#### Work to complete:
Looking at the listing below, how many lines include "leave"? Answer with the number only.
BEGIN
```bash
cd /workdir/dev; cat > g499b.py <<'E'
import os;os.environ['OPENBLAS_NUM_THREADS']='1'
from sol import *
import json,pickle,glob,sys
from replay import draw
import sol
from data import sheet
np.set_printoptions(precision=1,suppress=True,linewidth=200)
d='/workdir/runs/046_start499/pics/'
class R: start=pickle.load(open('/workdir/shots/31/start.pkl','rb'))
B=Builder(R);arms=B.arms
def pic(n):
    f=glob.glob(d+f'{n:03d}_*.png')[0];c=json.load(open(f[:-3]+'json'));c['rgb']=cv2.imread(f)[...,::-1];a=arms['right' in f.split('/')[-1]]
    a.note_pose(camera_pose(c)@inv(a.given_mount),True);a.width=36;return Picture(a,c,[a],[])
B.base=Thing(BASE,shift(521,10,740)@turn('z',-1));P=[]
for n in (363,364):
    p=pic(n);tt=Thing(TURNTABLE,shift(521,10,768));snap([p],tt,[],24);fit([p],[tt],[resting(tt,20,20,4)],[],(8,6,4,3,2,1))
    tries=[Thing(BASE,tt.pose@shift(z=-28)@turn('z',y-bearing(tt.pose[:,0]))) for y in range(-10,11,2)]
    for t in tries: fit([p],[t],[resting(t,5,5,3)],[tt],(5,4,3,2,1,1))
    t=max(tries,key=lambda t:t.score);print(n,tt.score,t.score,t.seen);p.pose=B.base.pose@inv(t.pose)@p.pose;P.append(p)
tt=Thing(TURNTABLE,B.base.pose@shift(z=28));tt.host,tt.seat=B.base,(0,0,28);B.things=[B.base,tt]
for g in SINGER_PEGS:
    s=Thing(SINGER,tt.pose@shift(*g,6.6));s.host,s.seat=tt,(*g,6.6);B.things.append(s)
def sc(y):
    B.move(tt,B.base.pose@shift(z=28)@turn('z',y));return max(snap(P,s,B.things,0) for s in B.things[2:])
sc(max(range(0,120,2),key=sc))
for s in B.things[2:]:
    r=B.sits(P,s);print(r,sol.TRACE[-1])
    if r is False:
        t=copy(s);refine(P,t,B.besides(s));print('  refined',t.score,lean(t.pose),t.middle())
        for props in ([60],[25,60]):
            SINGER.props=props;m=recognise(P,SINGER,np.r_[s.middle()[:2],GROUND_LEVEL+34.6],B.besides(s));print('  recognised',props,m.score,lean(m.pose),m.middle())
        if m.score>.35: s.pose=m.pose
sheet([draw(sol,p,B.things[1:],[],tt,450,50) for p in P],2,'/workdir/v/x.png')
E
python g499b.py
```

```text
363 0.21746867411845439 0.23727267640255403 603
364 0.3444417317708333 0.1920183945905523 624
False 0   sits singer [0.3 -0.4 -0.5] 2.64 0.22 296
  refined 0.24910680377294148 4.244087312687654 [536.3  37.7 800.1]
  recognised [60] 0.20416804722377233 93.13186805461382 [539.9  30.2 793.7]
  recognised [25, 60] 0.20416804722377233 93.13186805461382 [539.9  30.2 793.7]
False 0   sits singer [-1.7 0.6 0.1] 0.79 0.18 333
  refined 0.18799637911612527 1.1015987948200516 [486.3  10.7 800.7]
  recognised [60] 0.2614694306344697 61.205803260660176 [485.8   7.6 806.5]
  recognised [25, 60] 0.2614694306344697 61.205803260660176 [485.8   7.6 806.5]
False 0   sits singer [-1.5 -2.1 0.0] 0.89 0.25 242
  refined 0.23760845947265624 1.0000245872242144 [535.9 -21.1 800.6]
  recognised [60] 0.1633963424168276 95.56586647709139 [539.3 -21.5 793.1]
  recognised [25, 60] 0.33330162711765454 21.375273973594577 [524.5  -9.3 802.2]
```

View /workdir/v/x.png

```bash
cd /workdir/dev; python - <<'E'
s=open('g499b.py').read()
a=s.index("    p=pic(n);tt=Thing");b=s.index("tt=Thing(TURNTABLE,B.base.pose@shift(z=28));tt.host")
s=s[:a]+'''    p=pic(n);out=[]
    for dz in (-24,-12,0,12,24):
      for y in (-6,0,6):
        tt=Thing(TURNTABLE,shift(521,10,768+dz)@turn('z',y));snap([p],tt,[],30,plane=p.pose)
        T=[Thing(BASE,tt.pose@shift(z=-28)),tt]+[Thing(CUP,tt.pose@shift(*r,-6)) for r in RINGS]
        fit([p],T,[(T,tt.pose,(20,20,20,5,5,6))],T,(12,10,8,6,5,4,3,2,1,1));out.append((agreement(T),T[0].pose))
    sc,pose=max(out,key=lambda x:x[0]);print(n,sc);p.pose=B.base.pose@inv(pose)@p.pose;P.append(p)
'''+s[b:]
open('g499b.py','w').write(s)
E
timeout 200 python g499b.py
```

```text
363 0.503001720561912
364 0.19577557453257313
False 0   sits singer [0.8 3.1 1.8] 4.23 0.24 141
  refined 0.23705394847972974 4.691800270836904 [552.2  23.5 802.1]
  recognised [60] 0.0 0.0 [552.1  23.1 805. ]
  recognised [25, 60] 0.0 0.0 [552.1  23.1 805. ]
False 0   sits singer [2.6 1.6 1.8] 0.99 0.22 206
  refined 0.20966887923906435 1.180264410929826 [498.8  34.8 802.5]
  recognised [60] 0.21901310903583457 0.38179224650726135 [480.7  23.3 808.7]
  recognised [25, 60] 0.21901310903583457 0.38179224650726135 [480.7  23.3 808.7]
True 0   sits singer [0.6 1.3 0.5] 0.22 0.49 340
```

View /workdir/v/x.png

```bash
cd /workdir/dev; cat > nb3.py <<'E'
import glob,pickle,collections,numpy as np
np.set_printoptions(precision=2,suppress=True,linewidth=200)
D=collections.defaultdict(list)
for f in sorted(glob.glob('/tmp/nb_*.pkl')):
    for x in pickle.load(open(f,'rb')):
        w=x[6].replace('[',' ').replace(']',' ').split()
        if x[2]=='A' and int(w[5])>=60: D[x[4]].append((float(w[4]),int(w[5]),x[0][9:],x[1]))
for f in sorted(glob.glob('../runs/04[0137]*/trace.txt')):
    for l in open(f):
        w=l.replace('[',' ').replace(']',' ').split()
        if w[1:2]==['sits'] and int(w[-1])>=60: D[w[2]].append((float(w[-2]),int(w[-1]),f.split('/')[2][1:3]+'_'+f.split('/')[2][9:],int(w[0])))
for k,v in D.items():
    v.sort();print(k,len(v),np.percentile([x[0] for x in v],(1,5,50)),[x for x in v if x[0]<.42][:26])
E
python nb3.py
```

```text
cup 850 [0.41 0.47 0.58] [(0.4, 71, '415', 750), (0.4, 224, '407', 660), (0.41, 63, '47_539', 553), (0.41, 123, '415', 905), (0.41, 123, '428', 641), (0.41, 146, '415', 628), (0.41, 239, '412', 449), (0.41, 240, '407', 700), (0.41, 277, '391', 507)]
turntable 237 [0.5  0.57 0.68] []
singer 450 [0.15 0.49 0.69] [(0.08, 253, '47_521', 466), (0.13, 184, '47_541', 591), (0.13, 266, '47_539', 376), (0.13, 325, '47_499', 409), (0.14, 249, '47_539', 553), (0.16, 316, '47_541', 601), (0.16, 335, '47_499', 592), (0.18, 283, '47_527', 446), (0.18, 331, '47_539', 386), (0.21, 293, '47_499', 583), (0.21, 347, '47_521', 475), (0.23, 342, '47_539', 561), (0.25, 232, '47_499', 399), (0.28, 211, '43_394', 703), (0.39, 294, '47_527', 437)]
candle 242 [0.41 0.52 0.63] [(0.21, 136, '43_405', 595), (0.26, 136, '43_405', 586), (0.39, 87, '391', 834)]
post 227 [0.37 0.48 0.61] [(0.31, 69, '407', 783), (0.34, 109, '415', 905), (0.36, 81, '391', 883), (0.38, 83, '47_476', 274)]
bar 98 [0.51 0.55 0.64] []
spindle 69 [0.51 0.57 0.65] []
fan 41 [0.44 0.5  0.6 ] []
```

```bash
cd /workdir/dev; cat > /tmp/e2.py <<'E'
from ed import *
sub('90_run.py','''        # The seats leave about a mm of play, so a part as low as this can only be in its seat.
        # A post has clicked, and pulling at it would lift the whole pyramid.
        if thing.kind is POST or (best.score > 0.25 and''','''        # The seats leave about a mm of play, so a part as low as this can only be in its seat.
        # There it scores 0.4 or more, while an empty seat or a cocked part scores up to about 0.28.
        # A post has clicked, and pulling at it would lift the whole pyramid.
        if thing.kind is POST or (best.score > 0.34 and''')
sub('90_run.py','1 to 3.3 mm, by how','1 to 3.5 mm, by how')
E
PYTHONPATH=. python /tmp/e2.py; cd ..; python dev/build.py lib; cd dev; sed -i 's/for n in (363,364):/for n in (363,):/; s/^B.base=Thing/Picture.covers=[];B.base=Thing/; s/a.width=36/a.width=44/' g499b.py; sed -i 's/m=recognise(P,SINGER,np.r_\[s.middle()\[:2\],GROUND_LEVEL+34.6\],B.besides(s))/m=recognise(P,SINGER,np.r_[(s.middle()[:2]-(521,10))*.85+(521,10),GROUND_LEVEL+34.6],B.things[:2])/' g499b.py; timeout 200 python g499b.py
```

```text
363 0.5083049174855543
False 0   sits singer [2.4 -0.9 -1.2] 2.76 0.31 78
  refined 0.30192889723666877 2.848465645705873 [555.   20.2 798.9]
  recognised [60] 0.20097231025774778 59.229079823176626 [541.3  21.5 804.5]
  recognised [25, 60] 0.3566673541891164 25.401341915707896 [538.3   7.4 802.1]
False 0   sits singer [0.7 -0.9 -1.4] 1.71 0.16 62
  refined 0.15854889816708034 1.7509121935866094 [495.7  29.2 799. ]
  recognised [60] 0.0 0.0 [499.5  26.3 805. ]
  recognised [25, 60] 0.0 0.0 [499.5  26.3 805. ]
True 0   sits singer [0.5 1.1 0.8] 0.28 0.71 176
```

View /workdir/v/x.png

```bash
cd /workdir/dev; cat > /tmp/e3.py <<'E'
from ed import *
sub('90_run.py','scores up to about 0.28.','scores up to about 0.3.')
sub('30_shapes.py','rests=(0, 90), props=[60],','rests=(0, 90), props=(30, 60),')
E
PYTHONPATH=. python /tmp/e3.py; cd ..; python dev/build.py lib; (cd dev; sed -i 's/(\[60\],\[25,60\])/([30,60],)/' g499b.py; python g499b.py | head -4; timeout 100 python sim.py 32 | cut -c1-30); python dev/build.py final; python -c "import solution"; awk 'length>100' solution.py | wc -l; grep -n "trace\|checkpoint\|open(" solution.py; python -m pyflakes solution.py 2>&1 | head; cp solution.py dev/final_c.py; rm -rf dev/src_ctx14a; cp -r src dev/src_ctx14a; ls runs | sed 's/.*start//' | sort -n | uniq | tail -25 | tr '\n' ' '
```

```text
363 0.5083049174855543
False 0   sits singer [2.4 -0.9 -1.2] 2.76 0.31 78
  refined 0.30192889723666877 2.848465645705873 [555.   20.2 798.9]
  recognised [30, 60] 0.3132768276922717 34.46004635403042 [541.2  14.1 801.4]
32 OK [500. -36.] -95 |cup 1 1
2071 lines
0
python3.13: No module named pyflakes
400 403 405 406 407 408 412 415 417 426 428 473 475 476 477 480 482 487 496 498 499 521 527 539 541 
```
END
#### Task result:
2